Algo totalmente diferente aconteceu nas civilizações antigas, pois nelas a velhice era honrada e reconhecida como um estágio cheio de sabedoria, por isso havia o Conselho dos Anciãos, um corpo importante que os monarcas não podiam prescindir; Além disso, antes de tomar decisões importantes, você deve consultá-las.

A questão da velhice, com a pandemia de coronavírus, ganhou interesse no mundo, especialmente em países onde a população tem vida longa; No artigo “The Coronavirus Debates”, Lolo Echeverría destaca: “O primeiro erro neste debate é confundir idosos com vulneráveis. As pessoas vulneráveis ​​são porque têm doenças que podem ser agravadas fatalmente, não por causa da idade. O segundo erro é acreditar que os idosos perderam a liberdade e não podem decidir por si mesmos. Os governos, que se copiam, propõem que os antigos sejam confinados por mais tempo. Van den Leyen, da Comunidade Européia, disse que eles deveriam ser confinados até pelo menos o Natal e o presidente do conselho científico, uma certa Delfraissy, propõe o confinamento até que haja uma vacina.
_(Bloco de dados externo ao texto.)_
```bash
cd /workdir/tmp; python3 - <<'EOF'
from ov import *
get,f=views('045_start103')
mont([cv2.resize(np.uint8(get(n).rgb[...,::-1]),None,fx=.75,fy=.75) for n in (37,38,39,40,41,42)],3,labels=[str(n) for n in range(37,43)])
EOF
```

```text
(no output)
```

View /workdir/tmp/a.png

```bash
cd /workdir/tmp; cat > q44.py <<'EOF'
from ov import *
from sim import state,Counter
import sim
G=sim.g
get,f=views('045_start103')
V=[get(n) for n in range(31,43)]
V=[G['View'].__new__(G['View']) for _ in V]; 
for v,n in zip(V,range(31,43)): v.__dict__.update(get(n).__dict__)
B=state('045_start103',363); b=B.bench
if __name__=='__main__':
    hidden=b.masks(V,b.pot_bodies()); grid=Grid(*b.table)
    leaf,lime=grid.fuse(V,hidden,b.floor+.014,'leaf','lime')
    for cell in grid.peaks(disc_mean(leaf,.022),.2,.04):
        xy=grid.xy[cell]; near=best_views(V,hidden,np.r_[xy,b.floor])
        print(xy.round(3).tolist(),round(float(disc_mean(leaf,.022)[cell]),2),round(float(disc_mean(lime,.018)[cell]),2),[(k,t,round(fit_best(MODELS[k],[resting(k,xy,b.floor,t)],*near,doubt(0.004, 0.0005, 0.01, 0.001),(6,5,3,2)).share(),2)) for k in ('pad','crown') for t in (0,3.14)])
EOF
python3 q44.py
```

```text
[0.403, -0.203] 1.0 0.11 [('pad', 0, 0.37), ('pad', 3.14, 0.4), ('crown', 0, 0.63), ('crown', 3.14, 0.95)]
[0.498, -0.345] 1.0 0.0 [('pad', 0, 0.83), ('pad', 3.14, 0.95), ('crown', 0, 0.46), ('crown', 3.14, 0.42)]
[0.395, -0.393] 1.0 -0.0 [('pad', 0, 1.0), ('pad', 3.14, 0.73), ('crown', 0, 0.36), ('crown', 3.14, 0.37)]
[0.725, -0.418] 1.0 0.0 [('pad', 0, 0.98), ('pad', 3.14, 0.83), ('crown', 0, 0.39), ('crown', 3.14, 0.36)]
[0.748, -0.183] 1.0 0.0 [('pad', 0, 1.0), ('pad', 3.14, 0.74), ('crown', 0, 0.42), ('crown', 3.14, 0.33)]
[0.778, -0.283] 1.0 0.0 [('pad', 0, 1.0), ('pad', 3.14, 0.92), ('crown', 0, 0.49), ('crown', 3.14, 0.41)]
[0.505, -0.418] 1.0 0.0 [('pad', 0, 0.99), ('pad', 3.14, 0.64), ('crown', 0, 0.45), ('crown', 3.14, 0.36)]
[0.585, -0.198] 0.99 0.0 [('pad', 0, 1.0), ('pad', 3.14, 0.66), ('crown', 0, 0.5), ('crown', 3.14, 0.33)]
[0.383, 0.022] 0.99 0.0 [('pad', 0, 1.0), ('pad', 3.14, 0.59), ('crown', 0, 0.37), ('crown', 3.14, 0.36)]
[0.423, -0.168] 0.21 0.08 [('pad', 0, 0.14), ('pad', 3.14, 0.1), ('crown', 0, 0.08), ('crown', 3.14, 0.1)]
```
Vale lembrar o que o Dr. Marco Proaño Maya disse em 2005, na reunião da Seguridade Social Mundial no Japão: “Um país que não respeita seus idosos, está longe da justiça e muito próximo da vergonha. “

Nota: Tradução livre.

Fonte: www.larepublica.ec/blog/opinion/2020/05/14/

Por:  Alberto Molina Flores  Guayaquil, Equador
Imagem: matra.org.br/
Nota do Blog: no vídeo, cujo link está logo a seguir Cristina Pinto do Psicología para la Persona Mayor e Francisco Olavarria do Qu Mayior conversam sobre IDADISMO.  Clic para assistir:

2 thoughts on “Confundir velhice com vulnerabilidade é idadismo

  1. Infelizmente, ainda existe muito preconceito contra idosos. E, conforme você diz, é comum achar que vulnerabilidade é sinônimo de velhice. Todas as pessoas, de todas as idades, sao vulneráveis. Umas mais, outras menos. Principalmente neste tempo difícil em que todos estamos vivendo. O que escrevi é óbvio. Mas muitos não se dao conta ou não querem.

    1. Bom dia, Heloisa que bom que você voltou.
      No mesmo tom, posto a seguir uma entrevista da Prof. Anita Liberalesso Nery.
      Grande abraço, Estamos juntas nessa tarefa.
      Abraço.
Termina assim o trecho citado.